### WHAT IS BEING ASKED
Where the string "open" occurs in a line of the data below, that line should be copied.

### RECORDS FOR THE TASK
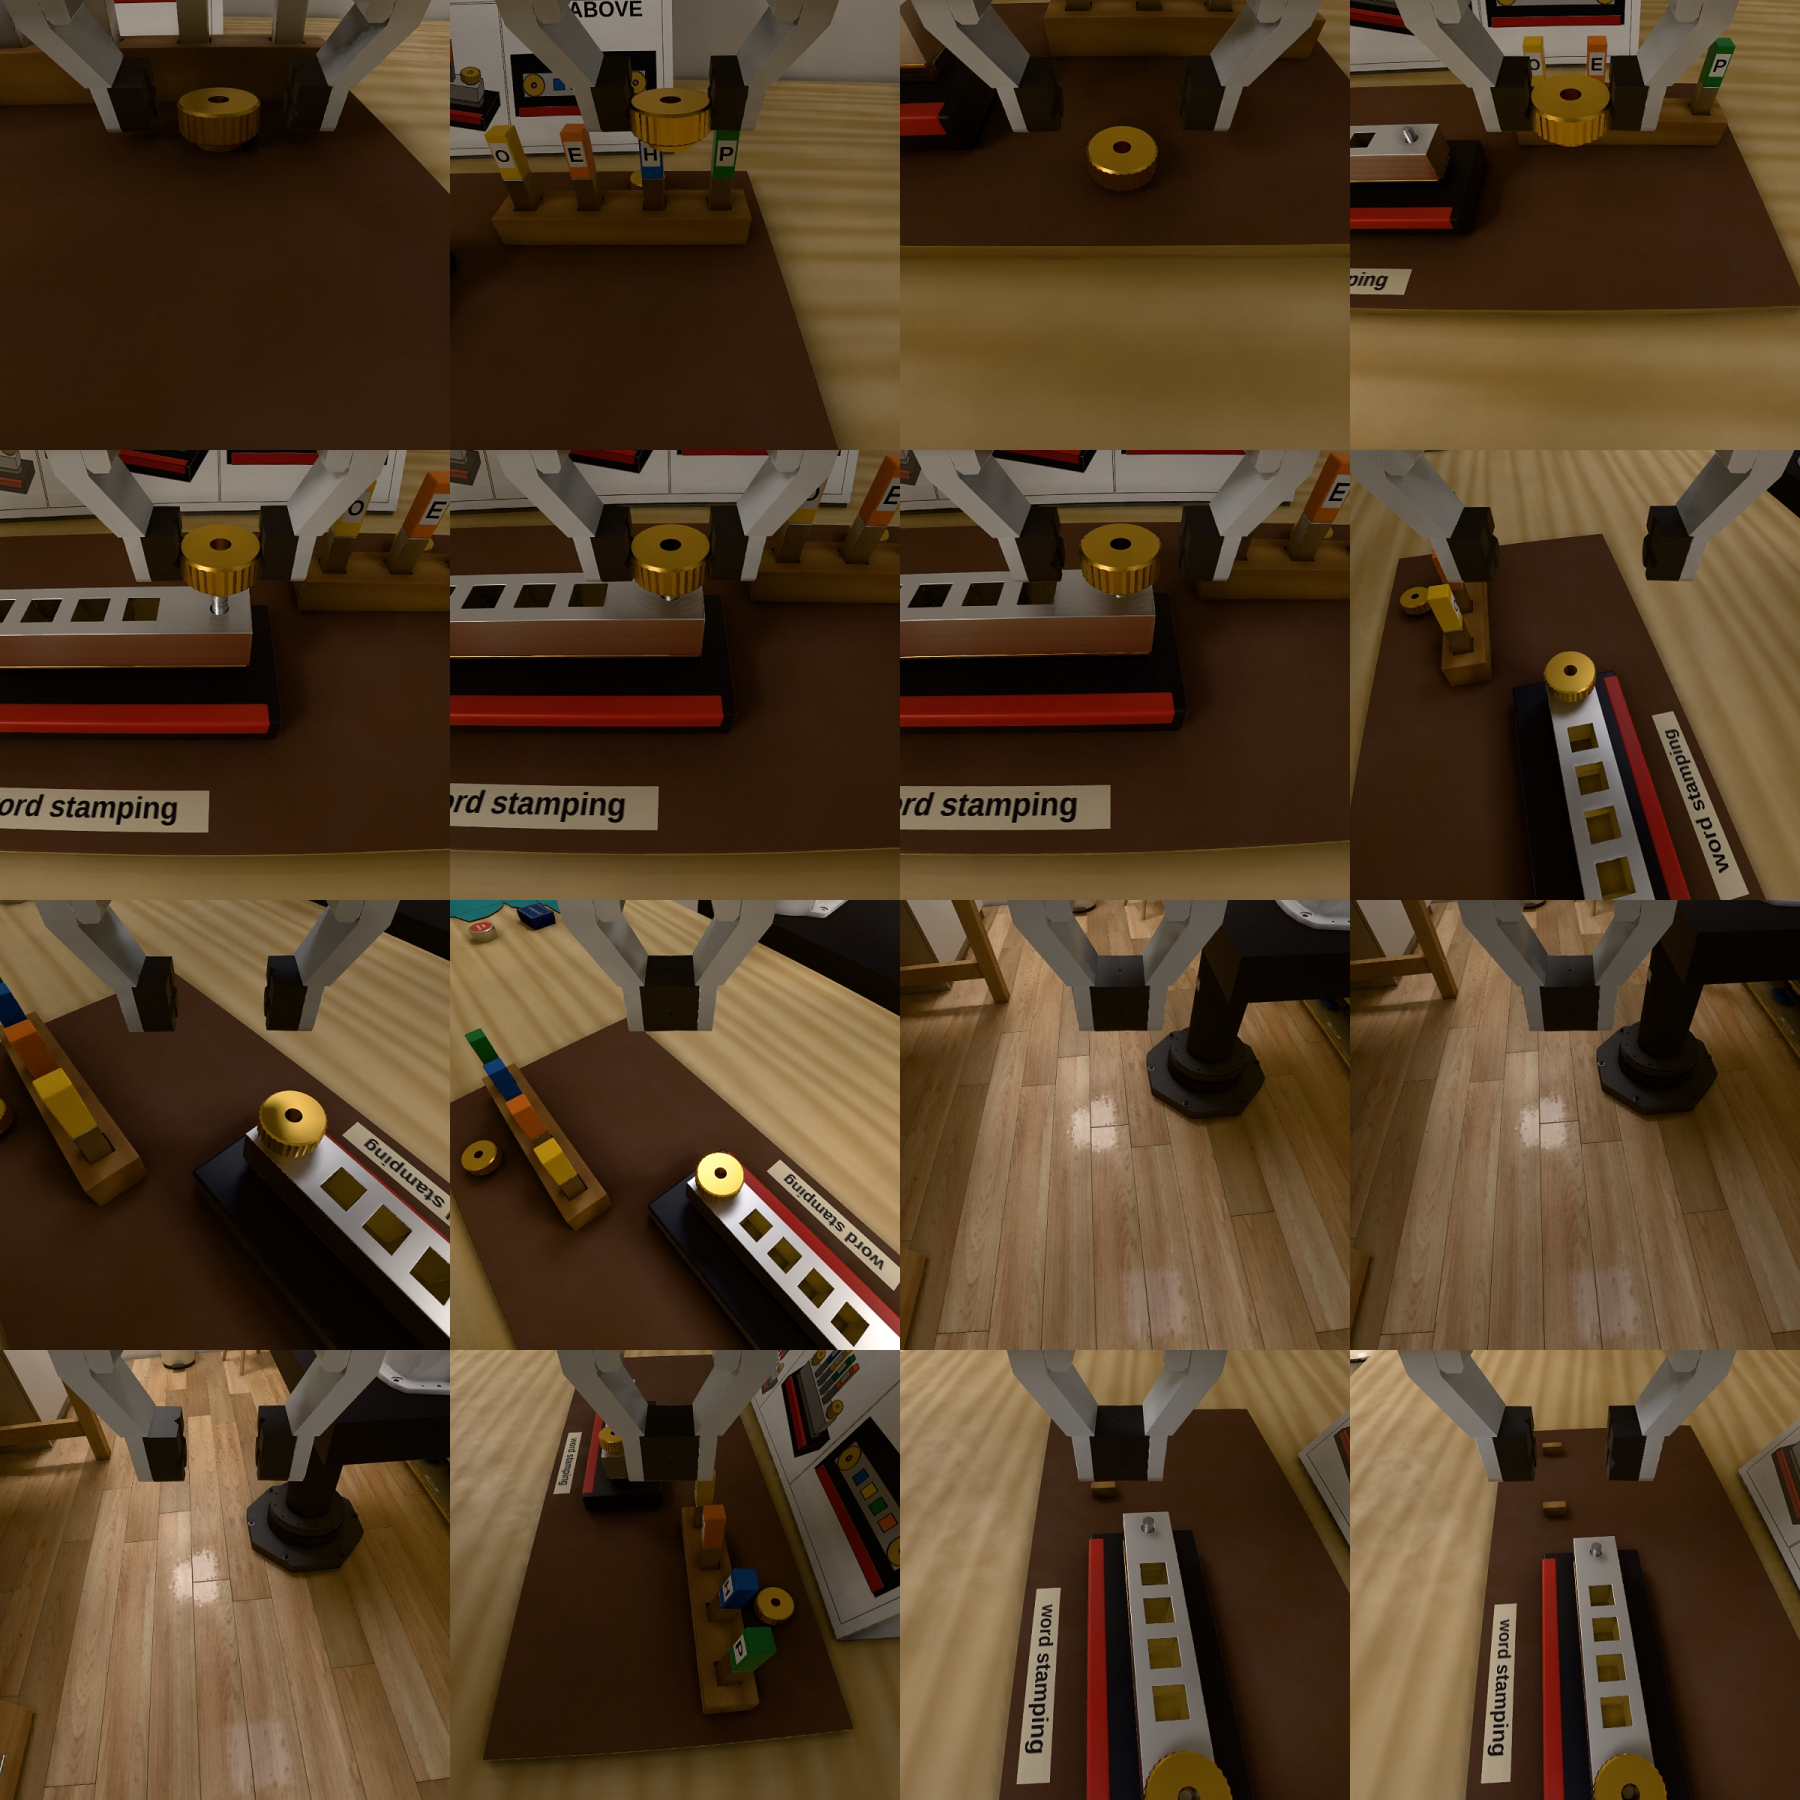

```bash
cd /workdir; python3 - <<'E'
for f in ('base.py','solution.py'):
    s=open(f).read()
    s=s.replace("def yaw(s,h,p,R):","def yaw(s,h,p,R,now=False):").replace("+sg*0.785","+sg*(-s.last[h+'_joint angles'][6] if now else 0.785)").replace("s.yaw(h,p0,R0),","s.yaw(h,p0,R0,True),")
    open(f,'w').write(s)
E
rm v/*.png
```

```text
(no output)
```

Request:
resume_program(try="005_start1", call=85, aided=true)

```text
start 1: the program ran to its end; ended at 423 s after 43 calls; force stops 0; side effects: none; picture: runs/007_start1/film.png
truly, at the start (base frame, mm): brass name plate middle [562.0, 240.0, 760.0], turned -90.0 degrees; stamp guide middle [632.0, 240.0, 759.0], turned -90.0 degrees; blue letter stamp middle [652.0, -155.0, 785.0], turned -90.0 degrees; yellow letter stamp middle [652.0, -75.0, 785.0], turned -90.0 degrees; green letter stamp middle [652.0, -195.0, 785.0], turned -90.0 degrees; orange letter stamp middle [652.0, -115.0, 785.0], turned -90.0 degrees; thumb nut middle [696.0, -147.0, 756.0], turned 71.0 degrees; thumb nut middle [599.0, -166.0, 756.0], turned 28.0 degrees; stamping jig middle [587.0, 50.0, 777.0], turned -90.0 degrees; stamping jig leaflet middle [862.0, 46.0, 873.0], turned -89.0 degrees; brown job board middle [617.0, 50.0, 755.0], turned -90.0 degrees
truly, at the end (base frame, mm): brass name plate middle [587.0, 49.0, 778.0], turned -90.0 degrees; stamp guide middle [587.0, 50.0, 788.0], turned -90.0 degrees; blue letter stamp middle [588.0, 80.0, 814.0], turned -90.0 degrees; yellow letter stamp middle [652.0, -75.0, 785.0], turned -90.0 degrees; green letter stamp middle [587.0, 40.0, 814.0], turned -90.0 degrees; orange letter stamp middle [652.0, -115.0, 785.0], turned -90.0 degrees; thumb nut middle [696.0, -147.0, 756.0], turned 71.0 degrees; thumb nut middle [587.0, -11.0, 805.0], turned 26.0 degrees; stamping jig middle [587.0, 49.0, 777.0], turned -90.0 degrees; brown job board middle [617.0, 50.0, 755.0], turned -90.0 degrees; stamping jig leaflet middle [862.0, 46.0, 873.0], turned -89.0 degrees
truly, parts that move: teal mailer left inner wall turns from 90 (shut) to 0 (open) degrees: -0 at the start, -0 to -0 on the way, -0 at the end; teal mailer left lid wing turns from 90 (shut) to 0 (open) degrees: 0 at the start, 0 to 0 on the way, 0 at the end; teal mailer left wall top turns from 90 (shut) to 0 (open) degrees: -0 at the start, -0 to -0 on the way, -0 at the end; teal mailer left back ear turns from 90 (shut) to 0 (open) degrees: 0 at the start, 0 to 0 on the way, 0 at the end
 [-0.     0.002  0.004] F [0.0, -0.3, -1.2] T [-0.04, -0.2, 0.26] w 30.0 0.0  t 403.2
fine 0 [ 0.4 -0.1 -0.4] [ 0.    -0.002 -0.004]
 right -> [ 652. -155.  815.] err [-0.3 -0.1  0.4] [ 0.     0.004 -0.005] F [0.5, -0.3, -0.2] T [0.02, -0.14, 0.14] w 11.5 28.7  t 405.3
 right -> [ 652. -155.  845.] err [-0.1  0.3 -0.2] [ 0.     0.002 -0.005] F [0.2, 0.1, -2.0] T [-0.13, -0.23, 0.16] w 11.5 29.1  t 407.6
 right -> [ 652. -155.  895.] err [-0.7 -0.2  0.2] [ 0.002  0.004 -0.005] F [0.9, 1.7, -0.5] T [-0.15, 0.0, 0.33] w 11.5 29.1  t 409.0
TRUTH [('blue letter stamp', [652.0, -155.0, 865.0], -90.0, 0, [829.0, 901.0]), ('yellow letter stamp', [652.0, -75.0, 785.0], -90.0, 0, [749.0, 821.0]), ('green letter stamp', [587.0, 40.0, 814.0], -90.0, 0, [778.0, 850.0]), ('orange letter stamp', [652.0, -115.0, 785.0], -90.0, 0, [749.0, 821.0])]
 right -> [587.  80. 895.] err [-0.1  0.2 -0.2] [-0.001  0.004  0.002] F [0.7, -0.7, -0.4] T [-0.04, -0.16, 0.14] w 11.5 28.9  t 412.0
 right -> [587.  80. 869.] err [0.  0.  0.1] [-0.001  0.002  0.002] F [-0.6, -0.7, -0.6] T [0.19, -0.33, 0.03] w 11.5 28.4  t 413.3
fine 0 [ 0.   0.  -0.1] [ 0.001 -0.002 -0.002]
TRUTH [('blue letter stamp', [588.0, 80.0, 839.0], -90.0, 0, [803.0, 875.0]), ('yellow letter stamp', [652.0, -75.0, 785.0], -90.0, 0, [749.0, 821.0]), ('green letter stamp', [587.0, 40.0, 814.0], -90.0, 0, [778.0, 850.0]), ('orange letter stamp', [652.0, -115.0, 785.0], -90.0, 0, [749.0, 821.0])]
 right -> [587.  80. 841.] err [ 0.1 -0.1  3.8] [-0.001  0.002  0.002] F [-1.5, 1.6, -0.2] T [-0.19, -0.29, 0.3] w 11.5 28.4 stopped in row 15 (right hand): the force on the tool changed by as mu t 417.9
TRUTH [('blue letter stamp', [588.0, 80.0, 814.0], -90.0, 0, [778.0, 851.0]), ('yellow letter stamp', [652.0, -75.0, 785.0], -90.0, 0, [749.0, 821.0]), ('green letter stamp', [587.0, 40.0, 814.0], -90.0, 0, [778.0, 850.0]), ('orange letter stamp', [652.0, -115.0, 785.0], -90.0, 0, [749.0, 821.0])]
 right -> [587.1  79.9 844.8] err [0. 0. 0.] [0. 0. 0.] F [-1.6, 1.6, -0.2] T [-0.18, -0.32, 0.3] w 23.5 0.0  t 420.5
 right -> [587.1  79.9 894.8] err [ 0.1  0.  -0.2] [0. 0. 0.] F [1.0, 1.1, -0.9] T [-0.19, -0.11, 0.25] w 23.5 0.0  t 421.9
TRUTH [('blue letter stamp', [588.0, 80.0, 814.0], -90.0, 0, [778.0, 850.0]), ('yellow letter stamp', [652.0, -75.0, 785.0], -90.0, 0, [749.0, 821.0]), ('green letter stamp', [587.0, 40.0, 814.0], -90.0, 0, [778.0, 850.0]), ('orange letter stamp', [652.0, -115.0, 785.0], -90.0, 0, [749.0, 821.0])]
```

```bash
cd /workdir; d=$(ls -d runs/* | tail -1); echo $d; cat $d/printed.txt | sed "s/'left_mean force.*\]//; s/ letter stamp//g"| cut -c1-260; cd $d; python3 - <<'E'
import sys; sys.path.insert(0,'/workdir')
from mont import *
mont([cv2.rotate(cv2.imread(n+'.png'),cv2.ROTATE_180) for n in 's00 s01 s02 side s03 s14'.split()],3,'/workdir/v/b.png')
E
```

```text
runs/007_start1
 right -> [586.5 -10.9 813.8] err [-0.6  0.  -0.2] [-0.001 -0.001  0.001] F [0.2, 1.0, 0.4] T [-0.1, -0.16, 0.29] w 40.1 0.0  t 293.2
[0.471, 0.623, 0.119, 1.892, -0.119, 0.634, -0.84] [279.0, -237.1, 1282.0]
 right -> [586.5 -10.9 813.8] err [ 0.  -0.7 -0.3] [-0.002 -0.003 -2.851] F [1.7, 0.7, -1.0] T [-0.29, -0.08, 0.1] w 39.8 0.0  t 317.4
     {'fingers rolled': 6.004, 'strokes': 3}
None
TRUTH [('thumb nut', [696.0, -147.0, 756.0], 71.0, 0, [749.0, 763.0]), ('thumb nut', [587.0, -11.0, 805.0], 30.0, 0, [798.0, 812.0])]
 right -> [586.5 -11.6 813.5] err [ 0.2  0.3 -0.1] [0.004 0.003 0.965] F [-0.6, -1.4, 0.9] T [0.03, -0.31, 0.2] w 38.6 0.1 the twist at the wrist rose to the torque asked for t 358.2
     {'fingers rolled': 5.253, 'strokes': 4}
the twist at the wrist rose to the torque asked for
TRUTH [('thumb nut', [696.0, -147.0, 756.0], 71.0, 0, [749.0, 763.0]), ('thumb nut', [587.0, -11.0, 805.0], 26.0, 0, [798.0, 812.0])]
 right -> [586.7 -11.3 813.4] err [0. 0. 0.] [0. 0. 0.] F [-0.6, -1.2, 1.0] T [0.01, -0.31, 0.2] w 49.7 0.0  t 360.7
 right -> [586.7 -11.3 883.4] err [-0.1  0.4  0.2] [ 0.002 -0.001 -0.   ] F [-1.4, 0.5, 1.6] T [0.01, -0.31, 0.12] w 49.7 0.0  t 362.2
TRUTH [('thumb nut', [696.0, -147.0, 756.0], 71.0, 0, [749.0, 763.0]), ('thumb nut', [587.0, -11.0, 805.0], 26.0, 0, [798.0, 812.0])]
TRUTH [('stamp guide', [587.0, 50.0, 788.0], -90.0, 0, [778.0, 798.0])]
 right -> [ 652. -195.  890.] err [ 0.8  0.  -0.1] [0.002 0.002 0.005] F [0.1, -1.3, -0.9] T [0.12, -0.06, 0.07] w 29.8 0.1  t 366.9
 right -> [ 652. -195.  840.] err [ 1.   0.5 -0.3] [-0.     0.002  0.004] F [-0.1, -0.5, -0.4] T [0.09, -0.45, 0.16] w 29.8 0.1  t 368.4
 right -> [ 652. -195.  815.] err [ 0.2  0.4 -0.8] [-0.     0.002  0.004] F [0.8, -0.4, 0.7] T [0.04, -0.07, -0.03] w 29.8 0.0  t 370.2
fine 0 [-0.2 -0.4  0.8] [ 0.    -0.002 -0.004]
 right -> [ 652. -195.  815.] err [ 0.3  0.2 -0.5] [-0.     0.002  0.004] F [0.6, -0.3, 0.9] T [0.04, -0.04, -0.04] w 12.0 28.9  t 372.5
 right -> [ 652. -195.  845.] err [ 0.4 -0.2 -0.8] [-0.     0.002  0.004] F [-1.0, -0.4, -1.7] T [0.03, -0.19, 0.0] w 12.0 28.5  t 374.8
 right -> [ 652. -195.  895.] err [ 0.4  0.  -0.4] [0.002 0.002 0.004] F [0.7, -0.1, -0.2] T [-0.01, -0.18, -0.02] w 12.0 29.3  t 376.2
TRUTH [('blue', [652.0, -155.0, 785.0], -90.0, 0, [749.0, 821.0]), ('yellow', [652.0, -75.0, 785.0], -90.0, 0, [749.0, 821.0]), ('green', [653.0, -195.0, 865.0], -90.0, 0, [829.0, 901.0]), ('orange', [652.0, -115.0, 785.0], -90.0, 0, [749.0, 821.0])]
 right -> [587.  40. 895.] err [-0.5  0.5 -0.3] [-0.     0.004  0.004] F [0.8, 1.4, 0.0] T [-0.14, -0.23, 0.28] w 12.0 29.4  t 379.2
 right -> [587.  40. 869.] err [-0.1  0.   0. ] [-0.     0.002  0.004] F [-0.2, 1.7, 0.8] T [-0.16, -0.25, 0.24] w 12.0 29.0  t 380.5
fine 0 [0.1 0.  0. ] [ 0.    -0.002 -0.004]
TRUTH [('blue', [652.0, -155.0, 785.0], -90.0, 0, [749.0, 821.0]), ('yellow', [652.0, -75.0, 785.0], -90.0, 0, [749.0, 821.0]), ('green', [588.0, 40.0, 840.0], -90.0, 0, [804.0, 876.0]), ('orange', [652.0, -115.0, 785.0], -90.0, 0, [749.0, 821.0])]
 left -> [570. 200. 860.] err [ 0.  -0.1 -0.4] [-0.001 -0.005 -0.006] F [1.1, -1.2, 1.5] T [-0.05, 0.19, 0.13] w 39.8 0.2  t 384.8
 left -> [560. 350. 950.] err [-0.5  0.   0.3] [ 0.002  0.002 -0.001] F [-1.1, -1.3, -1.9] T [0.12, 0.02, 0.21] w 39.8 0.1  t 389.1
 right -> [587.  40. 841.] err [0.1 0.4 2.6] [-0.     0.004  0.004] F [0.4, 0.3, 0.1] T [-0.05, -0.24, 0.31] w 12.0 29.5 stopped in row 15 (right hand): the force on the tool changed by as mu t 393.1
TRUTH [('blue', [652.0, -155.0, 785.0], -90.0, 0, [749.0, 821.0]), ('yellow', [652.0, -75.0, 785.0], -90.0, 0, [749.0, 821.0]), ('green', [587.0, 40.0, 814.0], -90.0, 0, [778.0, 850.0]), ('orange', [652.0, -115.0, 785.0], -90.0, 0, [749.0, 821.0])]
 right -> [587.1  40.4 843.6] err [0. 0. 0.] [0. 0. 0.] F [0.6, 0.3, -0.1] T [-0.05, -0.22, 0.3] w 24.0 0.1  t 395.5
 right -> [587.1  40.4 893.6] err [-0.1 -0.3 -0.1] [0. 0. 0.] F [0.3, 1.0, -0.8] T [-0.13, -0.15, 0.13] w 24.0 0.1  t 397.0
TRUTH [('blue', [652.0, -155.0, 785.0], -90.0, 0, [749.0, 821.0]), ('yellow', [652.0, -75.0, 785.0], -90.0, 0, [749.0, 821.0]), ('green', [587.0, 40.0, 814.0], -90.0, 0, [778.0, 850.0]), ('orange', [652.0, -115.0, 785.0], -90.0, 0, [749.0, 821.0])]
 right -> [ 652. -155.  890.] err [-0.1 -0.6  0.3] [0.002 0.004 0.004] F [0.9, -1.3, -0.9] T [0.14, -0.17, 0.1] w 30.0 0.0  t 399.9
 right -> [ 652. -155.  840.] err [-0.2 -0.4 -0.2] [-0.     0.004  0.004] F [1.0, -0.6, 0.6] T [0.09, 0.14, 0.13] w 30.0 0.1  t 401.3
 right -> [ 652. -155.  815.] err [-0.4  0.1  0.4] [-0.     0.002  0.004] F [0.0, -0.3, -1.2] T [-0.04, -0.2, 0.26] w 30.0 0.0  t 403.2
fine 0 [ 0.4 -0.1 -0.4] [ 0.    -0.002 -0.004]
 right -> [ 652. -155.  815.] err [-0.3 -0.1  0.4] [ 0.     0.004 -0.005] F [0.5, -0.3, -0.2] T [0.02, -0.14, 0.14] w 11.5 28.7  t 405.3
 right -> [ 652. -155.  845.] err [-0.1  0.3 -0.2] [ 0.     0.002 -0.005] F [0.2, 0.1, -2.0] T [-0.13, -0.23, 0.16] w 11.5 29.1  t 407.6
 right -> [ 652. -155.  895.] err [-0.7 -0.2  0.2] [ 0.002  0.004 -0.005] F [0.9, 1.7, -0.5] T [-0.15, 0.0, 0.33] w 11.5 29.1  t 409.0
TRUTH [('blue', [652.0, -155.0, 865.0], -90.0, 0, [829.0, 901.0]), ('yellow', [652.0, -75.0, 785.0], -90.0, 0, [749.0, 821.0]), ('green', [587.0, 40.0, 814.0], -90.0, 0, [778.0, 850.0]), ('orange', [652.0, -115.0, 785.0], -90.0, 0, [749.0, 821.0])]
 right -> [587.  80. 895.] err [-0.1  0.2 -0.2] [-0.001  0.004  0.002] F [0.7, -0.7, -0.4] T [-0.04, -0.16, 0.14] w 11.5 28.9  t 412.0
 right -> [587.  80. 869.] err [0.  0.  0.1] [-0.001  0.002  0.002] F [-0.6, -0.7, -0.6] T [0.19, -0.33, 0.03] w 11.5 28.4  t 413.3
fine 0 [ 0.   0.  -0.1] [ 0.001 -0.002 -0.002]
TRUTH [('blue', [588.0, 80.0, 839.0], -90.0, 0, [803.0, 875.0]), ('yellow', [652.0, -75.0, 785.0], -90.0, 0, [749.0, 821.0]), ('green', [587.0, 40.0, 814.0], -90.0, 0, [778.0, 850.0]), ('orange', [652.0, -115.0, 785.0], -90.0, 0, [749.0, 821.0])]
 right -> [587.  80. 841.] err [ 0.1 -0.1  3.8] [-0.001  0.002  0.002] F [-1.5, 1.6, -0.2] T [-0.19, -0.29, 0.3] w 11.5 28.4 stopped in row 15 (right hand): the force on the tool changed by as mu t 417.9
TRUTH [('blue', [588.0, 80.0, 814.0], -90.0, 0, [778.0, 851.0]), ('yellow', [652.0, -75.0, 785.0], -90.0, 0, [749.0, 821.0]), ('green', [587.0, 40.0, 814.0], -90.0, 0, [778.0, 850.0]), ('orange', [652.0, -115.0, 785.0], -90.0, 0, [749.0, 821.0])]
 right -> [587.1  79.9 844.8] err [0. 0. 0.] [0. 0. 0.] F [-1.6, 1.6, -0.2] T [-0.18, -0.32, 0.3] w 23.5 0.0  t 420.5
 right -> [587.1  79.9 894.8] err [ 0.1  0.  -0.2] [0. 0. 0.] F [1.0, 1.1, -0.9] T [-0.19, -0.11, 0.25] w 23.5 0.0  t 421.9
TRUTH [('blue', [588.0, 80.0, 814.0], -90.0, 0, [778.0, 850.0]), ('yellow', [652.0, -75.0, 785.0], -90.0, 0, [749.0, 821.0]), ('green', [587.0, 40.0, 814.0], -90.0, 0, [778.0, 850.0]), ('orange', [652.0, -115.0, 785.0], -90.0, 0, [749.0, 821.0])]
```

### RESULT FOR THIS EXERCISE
    s=open(f).read()
    open(f,'w').write(s)
truly, parts that move: teal mailer left inner wall turns from 90 (shut) to 0 (open) degrees: -0 at the start, -0 to -0 on the way, -0 at the end; teal mailer left lid wing turns from 90 (shut) to 0 (open) degrees: 0 at the start, 0 to 0 on the way, 0 at the end; teal mailer left wall top turns from 90 (shut) to 0 (open) degrees: -0 at the start, -0 to -0 on the way, -0 at the end; teal mailer left back ear turns from 90 (shut) to 0 (open) degrees: 0 at the start, 0 to 0 on the way, 0 at the end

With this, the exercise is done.